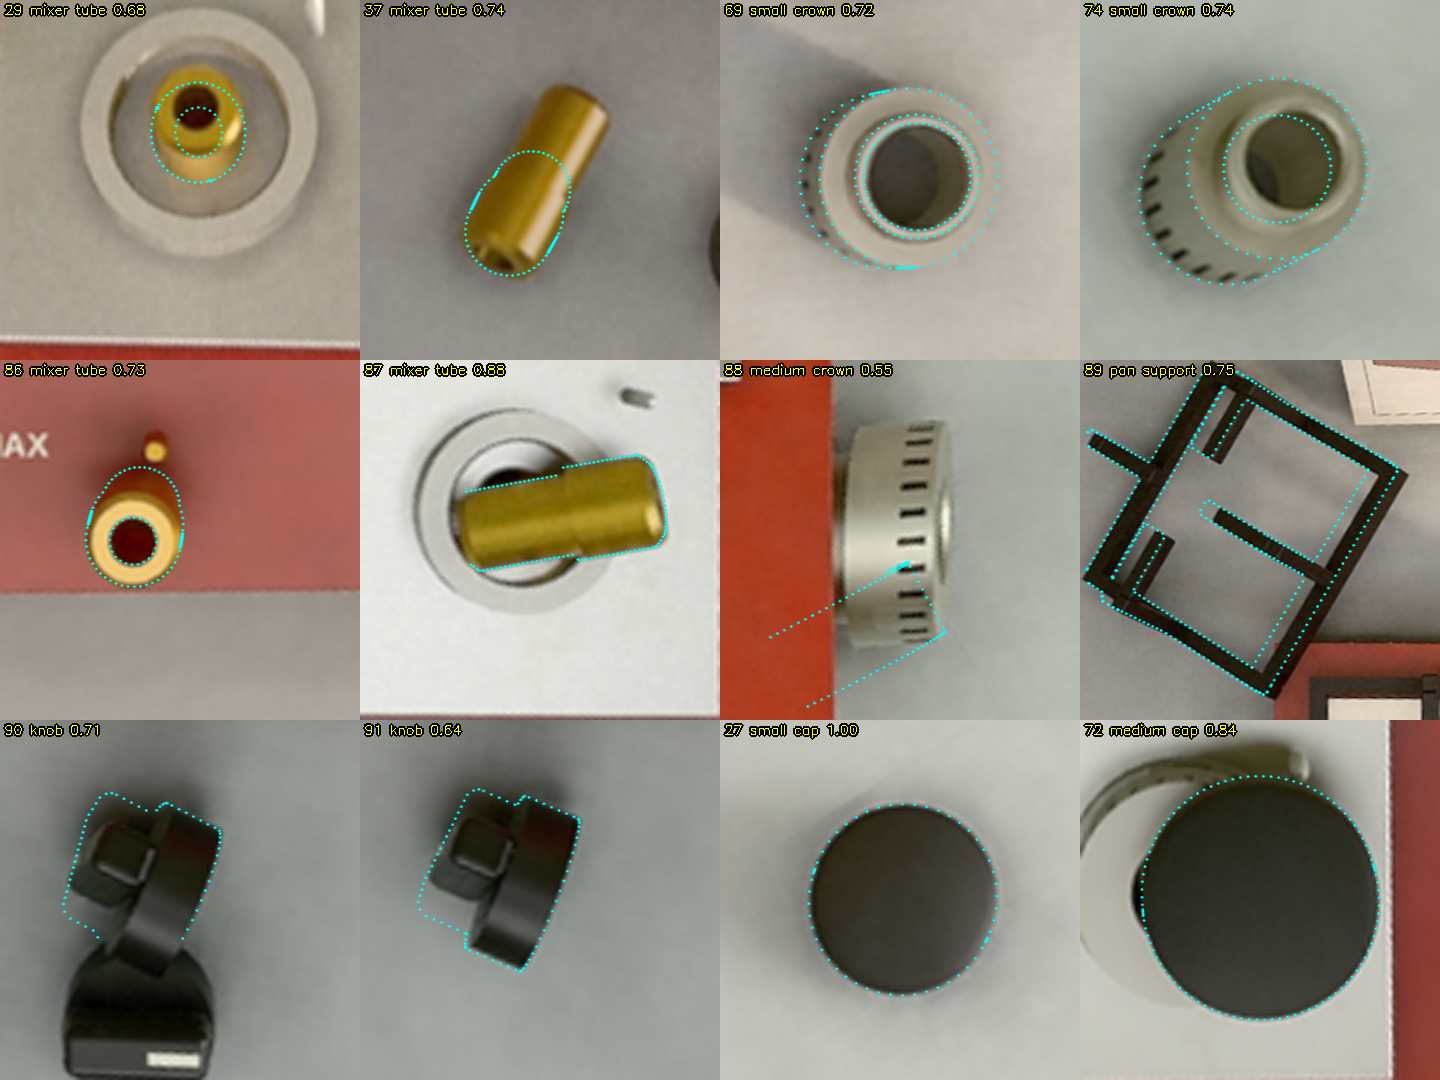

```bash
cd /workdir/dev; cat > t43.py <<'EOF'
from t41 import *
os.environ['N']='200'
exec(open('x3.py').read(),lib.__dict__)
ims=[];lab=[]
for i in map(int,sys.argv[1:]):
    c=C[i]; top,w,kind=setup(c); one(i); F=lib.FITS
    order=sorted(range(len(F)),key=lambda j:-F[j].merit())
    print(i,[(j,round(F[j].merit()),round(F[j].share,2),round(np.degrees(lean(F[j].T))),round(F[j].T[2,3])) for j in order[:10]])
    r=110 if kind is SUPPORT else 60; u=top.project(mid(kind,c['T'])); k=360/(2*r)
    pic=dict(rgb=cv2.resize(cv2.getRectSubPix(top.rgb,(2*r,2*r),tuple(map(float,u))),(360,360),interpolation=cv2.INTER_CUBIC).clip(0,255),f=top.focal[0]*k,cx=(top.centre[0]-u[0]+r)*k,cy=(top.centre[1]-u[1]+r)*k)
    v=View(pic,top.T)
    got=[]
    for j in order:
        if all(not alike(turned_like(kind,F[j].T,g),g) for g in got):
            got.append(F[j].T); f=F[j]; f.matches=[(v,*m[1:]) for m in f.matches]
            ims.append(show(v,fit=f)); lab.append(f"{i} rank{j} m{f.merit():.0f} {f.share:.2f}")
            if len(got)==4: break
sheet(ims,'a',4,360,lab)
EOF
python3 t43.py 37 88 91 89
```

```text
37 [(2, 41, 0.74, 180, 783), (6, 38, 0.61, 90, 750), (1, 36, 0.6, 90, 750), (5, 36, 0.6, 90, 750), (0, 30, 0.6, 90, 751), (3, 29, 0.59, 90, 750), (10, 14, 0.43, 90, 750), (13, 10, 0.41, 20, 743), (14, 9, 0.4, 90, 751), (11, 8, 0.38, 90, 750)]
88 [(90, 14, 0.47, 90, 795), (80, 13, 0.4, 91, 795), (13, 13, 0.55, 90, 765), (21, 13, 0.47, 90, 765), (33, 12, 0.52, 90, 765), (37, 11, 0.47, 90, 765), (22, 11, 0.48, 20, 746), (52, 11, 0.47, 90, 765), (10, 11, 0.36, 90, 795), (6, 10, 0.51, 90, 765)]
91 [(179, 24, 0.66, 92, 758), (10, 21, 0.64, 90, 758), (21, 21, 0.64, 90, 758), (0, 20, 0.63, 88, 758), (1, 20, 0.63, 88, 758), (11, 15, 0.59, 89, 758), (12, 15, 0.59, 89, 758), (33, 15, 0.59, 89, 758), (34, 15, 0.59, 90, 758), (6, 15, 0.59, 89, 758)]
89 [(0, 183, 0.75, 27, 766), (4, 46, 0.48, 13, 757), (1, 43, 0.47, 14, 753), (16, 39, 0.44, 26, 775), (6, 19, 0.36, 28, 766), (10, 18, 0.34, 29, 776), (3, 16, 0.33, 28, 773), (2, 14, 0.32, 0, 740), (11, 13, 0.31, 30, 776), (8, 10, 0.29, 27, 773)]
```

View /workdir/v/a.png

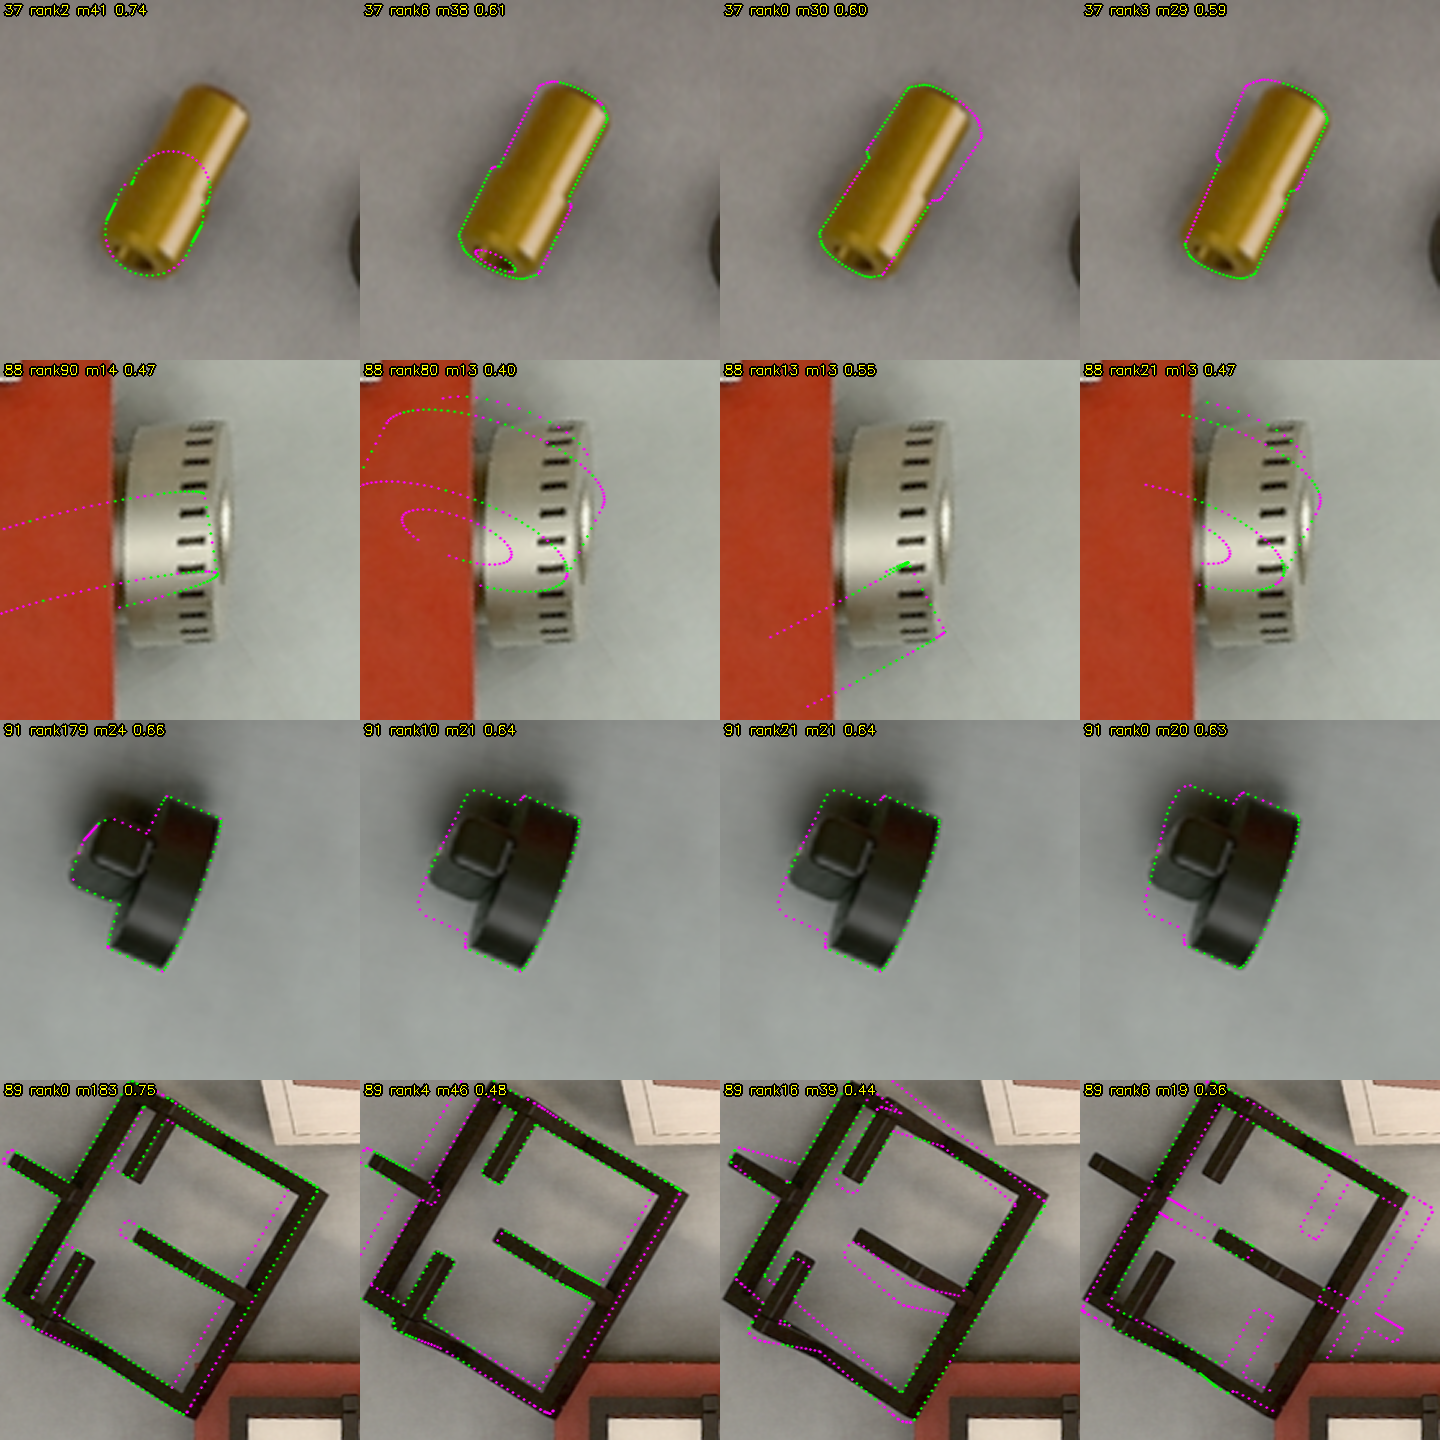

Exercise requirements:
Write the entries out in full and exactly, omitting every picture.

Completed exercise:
```bash
cd /workdir/dev; cat > t43.py <<'EOF'
from t41 import *
os.environ['N']='200'
exec(open('x3.py').read(),lib.__dict__)
ims=[];lab=[]
for i in map(int,sys.argv[1:]):
    c=C[i]; top,w,kind=setup(c); one(i); F=lib.FITS
    order=sorted(range(len(F)),key=lambda j:-F[j].merit())
    print(i,[(j,round(F[j].merit()),round(F[j].share,2),round(np.degrees(lean(F[j].T))),round(F[j].T[2,3])) for j in order[:10]])
    r=110 if kind is SUPPORT else 60; u=top.project(mid(kind,c['T'])); k=360/(2*r)
    pic=dict(rgb=cv2.resize(cv2.getRectSubPix(top.rgb,(2*r,2*r),tuple(map(float,u))),(360,360),interpolation=cv2.INTER_CUBIC).clip(0,255),f=top.focal[0]*k,cx=(top.centre[0]-u[0]+r)*k,cy=(top.centre[1]-u[1]+r)*k)
    v=View(pic,top.T)
    got=[]
    for j in order:
        if all(not alike(turned_like(kind,F[j].T,g),g) for g in got):
            got.append(F[j].T); f=F[j]; f.matches=[(v,*m[1:]) for m in f.matches]
            ims.append(show(v,fit=f)); lab.append(f"{i} rank{j} m{f.merit():.0f} {f.share:.2f}")
            if len(got)==4: break
sheet(ims,'a',4,360,lab)
EOF
python3 t43.py 37 88 91 89
```

```text
37 [(2, 41, 0.74, 180, 783), (6, 38, 0.61, 90, 750), (1, 36, 0.6, 90, 750), (5, 36, 0.6, 90, 750), (0, 30, 0.6, 90, 751), (3, 29, 0.59, 90, 750), (10, 14, 0.43, 90, 750), (13, 10, 0.41, 20, 743), (14, 9, 0.4, 90, 751), (11, 8, 0.38, 90, 750)]
88 [(90, 14, 0.47, 90, 795), (80, 13, 0.4, 91, 795), (13, 13, 0.55, 90, 765), (21, 13, 0.47, 90, 765), (33, 12, 0.52, 90, 765), (37, 11, 0.47, 90, 765), (22, 11, 0.48, 20, 746), (52, 11, 0.47, 90, 765), (10, 11, 0.36, 90, 795), (6, 10, 0.51, 90, 765)]
91 [(179, 24, 0.66, 92, 758), (10, 21, 0.64, 90, 758), (21, 21, 0.64, 90, 758), (0, 20, 0.63, 88, 758), (1, 20, 0.63, 88, 758), (11, 15, 0.59, 89, 758), (12, 15, 0.59, 89, 758), (33, 15, 0.59, 89, 758), (34, 15, 0.59, 90, 758), (6, 15, 0.59, 89, 758)]
89 [(0, 183, 0.75, 27, 766), (4, 46, 0.48, 13, 757), (1, 43, 0.47, 14, 753), (16, 39, 0.44, 26, 775), (6, 19, 0.36, 28, 766), (10, 18, 0.34, 29, 776), (3, 16, 0.33, 28, 773), (2, 14, 0.32, 0, 740), (11, 13, 0.31, 30, 776), (8, 10, 0.29, 27, 773)]
```

View /workdir/v/a.png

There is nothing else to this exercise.